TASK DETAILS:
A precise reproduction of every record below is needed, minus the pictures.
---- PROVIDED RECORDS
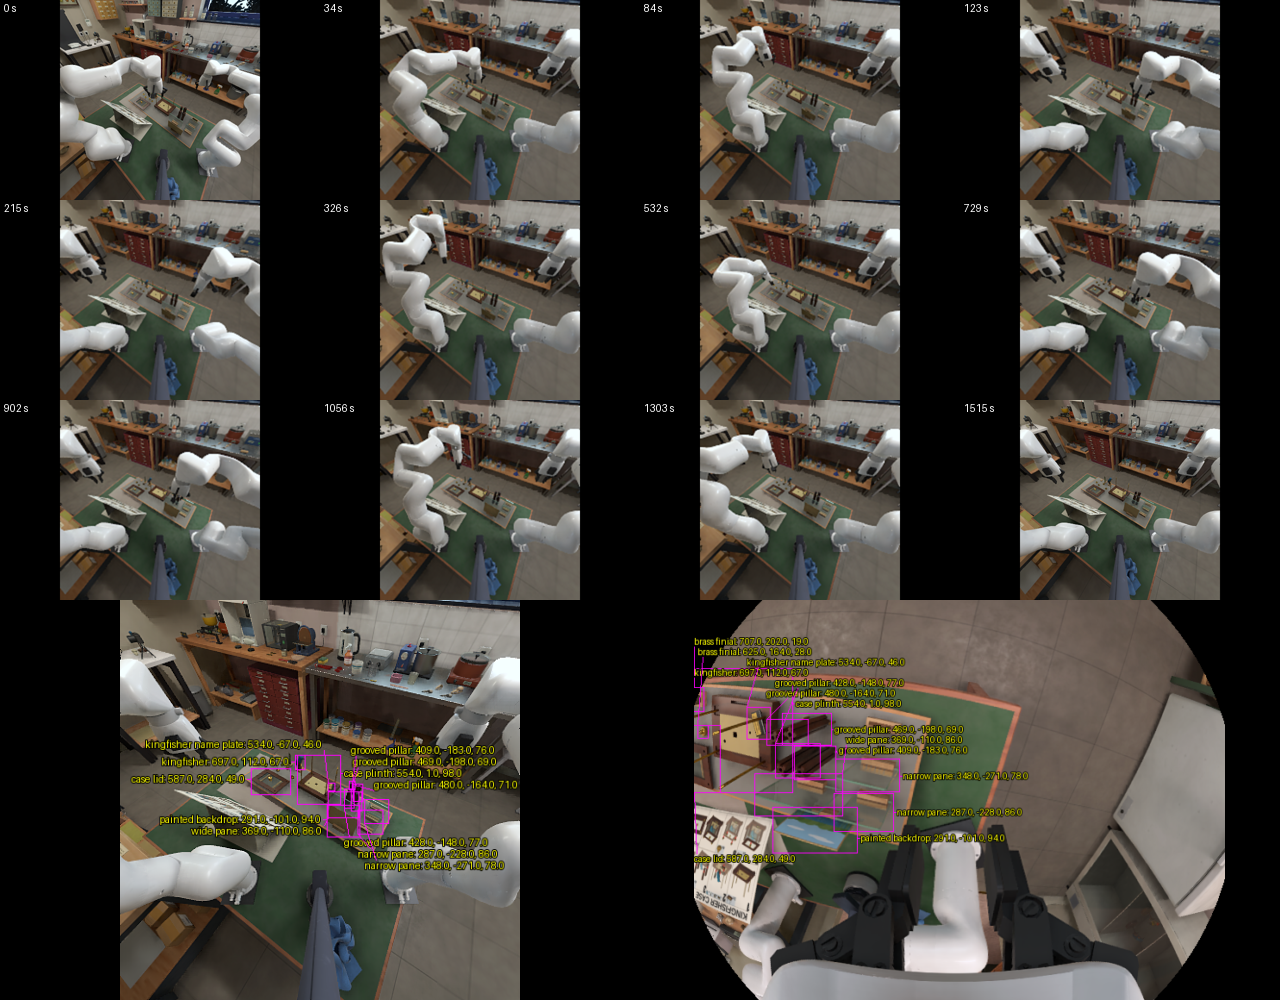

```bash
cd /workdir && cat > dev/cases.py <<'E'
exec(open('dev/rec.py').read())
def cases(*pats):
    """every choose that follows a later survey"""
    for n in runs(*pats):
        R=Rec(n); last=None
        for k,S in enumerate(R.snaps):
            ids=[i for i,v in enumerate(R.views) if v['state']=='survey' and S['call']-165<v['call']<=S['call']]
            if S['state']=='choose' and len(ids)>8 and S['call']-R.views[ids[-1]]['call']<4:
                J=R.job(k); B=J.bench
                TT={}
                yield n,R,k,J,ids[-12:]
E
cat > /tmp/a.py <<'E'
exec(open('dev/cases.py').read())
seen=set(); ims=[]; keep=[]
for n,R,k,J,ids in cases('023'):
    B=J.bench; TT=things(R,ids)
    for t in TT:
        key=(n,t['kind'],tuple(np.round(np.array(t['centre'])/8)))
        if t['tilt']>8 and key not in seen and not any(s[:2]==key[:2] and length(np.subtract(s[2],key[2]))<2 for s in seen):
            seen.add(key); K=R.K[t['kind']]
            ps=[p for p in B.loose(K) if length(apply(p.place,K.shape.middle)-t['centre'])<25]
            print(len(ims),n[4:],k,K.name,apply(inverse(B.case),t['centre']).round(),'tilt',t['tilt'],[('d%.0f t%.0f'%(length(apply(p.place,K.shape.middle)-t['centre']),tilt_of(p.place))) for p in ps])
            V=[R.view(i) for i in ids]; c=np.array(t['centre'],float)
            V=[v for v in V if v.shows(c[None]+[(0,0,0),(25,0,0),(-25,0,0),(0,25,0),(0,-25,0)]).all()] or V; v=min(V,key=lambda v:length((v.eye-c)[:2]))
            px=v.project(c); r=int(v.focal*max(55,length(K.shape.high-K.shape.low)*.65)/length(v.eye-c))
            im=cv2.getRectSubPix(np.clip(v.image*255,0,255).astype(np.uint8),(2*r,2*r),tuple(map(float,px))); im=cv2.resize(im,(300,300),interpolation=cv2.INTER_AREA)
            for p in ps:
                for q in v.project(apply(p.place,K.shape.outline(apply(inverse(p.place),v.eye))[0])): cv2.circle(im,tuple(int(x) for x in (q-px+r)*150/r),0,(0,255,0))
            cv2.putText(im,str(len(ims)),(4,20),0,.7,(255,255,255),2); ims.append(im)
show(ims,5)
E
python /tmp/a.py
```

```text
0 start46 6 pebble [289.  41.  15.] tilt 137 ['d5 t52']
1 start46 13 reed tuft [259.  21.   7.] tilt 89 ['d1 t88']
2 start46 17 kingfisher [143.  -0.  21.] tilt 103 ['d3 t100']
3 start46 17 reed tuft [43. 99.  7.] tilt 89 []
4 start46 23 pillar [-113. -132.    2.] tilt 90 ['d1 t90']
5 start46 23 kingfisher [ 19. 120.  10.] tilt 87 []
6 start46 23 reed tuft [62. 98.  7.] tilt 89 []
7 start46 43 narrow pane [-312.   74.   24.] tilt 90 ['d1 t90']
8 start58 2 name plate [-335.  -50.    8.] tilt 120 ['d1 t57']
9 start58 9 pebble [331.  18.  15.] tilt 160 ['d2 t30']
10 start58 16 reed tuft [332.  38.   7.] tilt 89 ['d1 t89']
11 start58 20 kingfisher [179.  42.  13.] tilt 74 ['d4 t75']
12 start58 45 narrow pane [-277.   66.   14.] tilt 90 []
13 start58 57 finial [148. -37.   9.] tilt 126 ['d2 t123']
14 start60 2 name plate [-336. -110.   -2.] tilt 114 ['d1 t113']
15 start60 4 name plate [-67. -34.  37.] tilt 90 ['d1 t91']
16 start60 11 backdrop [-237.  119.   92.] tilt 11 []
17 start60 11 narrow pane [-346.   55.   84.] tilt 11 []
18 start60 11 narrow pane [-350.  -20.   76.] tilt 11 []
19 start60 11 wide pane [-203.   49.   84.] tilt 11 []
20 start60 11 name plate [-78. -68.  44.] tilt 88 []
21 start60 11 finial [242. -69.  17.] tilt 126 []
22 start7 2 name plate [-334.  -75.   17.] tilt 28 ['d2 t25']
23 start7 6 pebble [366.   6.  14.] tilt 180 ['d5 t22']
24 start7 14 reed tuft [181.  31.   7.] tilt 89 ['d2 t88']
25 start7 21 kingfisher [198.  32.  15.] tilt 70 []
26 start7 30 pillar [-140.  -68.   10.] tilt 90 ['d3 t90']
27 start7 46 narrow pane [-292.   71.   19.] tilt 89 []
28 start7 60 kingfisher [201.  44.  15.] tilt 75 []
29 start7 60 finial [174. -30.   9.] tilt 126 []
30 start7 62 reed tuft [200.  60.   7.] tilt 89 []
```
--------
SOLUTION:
```bash
cd /workdir && cat > dev/cases.py <<'E'
exec(open('dev/rec.py').read())
def cases(*pats):
    """every choose that follows a later survey"""
    for n in runs(*pats):
        R=Rec(n); last=None
        for k,S in enumerate(R.snaps):
            ids=[i for i,v in enumerate(R.views) if v['state']=='survey' and S['call']-165<v['call']<=S['call']]
            if S['state']=='choose' and len(ids)>8 and S['call']-R.views[ids[-1]]['call']<4:
                J=R.job(k); B=J.bench
                TT={}
                yield n,R,k,J,ids[-12:]
E
cat > /tmp/a.py <<'E'
exec(open('dev/cases.py').read())
seen=set(); ims=[]; keep=[]
for n,R,k,J,ids in cases('023'):
    B=J.bench; TT=things(R,ids)
    for t in TT:
        key=(n,t['kind'],tuple(np.round(np.array(t['centre'])/8)))
        if t['tilt']>8 and key not in seen and not any(s[:2]==key[:2] and length(np.subtract(s[2],key[2]))<2 for s in seen):
            seen.add(key); K=R.K[t['kind']]
            ps=[p for p in B.loose(K) if length(apply(p.place,K.shape.middle)-t['centre'])<25]
            print(len(ims),n[4:],k,K.name,apply(inverse(B.case),t['centre']).round(),'tilt',t['tilt'],[('d%.0f t%.0f'%(length(apply(p.place,K.shape.middle)-t['centre']),tilt_of(p.place))) for p in ps])
            V=[R.view(i) for i in ids]; c=np.array(t['centre'],float)
            V=[v for v in V if v.shows(c[None]+[(0,0,0),(25,0,0),(-25,0,0),(0,25,0),(0,-25,0)]).all()] or V; v=min(V,key=lambda v:length((v.eye-c)[:2]))
            px=v.project(c); r=int(v.focal*max(55,length(K.shape.high-K.shape.low)*.65)/length(v.eye-c))
            im=cv2.getRectSubPix(np.clip(v.image*255,0,255).astype(np.uint8),(2*r,2*r),tuple(map(float,px))); im=cv2.resize(im,(300,300),interpolation=cv2.INTER_AREA)
            for p in ps:
                for q in v.project(apply(p.place,K.shape.outline(apply(inverse(p.place),v.eye))[0])): cv2.circle(im,tuple(int(x) for x in (q-px+r)*150/r),0,(0,255,0))
            cv2.putText(im,str(len(ims)),(4,20),0,.7,(255,255,255),2); ims.append(im)
show(ims,5)
E
python /tmp/a.py
```

```text
0 start46 6 pebble [289.  41.  15.] tilt 137 ['d5 t52']
1 start46 13 reed tuft [259.  21.   7.] tilt 89 ['d1 t88']
2 start46 17 kingfisher [143.  -0.  21.] tilt 103 ['d3 t100']
3 start46 17 reed tuft [43. 99.  7.] tilt 89 []
4 start46 23 pillar [-113. -132.    2.] tilt 90 ['d1 t90']
5 start46 23 kingfisher [ 19. 120.  10.] tilt 87 []
6 start46 23 reed tuft [62. 98.  7.] tilt 89 []
7 start46 43 narrow pane [-312.   74.   24.] tilt 90 ['d1 t90']
8 start58 2 name plate [-335.  -50.    8.] tilt 120 ['d1 t57']
9 start58 9 pebble [331.  18.  15.] tilt 160 ['d2 t30']
10 start58 16 reed tuft [332.  38.   7.] tilt 89 ['d1 t89']
11 start58 20 kingfisher [179.  42.  13.] tilt 74 ['d4 t75']
12 start58 45 narrow pane [-277.   66.   14.] tilt 90 []
13 start58 57 finial [148. -37.   9.] tilt 126 ['d2 t123']
14 start60 2 name plate [-336. -110.   -2.] tilt 114 ['d1 t113']
15 start60 4 name plate [-67. -34.  37.] tilt 90 ['d1 t91']
16 start60 11 backdrop [-237.  119.   92.] tilt 11 []
17 start60 11 narrow pane [-346.   55.   84.] tilt 11 []
18 start60 11 narrow pane [-350.  -20.   76.] tilt 11 []
19 start60 11 wide pane [-203.   49.   84.] tilt 11 []
20 start60 11 name plate [-78. -68.  44.] tilt 88 []
21 start60 11 finial [242. -69.  17.] tilt 126 []
22 start7 2 name plate [-334.  -75.   17.] tilt 28 ['d2 t25']
23 start7 6 pebble [366.   6.  14.] tilt 180 ['d5 t22']
24 start7 14 reed tuft [181.  31.   7.] tilt 89 ['d2 t88']
25 start7 21 kingfisher [198.  32.  15.] tilt 70 []
26 start7 30 pillar [-140.  -68.   10.] tilt 90 ['d3 t90']
27 start7 46 narrow pane [-292.   71.   19.] tilt 89 []
28 start7 60 kingfisher [201.  44.  15.] tilt 75 []
29 start7 60 finial [174. -30.   9.] tilt 126 []
30 start7 62 reed tuft [200.  60.   7.] tilt 89 []
```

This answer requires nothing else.